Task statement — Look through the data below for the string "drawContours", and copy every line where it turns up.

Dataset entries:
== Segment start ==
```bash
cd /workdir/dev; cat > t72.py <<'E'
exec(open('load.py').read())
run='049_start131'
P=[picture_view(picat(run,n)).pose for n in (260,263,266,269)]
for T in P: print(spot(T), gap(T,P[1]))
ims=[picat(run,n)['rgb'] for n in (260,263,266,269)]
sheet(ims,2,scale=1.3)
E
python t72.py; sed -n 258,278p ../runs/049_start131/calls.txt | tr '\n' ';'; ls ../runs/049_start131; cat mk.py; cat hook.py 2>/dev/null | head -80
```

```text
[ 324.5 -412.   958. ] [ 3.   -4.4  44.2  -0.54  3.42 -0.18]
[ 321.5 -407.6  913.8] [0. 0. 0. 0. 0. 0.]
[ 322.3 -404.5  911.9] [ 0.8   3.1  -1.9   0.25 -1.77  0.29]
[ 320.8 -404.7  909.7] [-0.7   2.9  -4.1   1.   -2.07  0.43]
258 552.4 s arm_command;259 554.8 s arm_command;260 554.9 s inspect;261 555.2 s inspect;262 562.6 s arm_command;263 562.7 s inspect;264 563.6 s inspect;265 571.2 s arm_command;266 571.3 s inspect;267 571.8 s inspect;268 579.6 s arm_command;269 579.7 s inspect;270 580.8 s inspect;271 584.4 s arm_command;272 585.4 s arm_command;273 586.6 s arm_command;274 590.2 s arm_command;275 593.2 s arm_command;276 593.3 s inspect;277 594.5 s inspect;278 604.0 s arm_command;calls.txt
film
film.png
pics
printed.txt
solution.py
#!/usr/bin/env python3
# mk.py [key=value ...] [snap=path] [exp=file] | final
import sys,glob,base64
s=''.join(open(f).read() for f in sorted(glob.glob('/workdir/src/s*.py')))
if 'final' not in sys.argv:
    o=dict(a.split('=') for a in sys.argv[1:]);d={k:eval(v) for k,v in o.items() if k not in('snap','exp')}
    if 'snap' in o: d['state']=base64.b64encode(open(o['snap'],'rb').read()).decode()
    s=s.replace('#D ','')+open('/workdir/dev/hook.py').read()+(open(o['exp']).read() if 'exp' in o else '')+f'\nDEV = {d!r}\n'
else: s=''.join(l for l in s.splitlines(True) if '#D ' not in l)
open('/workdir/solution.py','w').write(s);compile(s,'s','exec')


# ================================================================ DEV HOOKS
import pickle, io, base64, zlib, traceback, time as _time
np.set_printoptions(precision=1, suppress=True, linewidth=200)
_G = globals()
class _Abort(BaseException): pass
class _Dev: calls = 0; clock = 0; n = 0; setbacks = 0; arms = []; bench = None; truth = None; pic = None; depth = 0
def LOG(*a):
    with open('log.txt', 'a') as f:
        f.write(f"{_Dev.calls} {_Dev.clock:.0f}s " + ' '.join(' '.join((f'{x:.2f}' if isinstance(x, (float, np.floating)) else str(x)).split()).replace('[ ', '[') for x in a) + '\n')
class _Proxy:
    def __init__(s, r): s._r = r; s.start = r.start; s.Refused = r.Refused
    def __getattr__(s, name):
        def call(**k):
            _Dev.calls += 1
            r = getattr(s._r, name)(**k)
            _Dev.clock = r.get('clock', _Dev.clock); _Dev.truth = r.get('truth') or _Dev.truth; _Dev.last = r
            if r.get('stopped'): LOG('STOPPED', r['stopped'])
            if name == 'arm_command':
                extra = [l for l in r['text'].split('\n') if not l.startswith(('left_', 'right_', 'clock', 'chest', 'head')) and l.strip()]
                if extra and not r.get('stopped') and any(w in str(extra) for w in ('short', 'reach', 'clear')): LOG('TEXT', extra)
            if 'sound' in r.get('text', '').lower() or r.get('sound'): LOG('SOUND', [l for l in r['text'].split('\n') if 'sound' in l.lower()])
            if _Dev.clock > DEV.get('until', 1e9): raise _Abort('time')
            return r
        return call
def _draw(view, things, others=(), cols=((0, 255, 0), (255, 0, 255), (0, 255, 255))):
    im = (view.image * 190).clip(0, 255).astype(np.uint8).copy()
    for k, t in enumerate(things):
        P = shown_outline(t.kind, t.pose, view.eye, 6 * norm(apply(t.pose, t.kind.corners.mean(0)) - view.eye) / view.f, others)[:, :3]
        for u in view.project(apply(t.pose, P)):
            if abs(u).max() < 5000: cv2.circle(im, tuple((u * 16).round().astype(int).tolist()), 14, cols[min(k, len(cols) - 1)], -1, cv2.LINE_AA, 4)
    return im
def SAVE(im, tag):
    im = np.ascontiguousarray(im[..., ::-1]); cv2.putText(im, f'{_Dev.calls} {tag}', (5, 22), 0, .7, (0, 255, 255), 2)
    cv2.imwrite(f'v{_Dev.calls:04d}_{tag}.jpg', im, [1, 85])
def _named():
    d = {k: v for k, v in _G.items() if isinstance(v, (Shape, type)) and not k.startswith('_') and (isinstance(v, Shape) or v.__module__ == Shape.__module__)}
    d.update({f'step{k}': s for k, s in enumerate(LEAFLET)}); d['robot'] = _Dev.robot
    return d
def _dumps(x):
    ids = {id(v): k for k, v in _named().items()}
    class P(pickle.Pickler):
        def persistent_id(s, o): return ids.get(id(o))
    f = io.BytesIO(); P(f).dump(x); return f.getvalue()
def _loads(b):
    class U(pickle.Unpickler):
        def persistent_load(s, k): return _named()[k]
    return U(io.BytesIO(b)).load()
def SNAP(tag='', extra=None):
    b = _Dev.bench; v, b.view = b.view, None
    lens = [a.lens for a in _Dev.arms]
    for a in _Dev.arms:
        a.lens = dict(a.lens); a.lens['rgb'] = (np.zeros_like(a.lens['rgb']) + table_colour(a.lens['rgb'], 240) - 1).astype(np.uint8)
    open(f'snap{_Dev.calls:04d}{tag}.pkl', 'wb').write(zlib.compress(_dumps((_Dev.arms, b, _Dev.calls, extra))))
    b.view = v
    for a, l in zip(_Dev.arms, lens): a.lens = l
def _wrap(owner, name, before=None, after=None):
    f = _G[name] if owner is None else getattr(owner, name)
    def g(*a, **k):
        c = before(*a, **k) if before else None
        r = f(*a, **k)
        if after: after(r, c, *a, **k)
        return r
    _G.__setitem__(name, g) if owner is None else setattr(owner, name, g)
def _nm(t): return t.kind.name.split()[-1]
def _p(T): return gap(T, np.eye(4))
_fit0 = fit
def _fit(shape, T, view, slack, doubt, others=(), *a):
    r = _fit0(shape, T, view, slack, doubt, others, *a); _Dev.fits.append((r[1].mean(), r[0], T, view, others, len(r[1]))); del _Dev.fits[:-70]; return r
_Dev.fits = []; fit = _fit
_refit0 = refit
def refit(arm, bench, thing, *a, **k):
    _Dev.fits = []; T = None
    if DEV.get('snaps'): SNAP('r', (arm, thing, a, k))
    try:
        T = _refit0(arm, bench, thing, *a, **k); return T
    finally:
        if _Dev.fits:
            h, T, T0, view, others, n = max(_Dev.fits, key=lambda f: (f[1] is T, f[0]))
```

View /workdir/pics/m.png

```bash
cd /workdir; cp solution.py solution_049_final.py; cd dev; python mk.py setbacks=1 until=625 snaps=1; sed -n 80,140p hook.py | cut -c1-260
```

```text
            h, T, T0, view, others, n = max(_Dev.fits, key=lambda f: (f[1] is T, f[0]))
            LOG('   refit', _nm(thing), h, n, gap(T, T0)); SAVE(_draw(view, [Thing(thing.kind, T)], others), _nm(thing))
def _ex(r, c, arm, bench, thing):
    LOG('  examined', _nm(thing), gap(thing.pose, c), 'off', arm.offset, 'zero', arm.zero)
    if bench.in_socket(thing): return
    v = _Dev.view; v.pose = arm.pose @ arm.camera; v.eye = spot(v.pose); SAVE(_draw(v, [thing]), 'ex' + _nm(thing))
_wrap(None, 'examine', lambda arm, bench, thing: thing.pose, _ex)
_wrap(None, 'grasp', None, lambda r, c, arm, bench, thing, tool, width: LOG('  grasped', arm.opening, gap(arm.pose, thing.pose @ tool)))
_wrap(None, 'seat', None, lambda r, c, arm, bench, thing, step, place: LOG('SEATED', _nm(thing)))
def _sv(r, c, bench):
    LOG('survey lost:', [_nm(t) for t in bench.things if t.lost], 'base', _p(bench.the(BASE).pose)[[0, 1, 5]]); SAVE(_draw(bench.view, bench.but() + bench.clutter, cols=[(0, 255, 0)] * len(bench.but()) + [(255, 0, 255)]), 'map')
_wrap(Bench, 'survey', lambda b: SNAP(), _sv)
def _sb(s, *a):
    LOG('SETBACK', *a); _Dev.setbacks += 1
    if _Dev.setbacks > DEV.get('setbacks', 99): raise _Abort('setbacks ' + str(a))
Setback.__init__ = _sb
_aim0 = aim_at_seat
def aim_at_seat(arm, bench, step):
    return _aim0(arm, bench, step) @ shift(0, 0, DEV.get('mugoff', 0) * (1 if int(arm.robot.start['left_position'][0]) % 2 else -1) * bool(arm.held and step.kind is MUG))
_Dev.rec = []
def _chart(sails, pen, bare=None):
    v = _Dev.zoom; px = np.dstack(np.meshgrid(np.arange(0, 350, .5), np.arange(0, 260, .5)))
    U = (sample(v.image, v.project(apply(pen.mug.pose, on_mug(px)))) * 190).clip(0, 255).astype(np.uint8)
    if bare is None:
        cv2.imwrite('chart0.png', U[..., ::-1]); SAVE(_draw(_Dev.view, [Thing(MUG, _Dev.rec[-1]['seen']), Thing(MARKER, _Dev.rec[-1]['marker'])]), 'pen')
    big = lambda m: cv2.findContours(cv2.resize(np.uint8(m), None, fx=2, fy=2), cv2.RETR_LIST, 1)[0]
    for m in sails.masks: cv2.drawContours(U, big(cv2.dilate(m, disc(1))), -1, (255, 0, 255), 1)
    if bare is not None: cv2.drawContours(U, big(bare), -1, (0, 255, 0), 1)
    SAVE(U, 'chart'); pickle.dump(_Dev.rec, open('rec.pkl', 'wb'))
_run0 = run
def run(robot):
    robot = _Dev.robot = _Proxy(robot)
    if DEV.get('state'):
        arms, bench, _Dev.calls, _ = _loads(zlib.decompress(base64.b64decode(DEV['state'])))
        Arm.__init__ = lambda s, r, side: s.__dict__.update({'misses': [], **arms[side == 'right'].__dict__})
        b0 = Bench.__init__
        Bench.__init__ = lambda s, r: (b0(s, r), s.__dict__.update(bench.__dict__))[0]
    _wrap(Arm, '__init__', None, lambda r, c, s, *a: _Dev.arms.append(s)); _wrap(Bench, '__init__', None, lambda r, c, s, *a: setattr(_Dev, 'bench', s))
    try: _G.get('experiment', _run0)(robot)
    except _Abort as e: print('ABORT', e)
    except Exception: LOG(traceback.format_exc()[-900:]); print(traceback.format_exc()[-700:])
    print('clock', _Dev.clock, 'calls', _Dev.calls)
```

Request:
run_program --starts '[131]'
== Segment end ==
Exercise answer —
    for m in sails.masks: cv2.drawContours(U, big(cv2.dilate(m, disc(1))), -1, (255, 0, 255), 1)
    if bare is not None: cv2.drawContours(U, big(bare), -1, (0, 255, 0), 1)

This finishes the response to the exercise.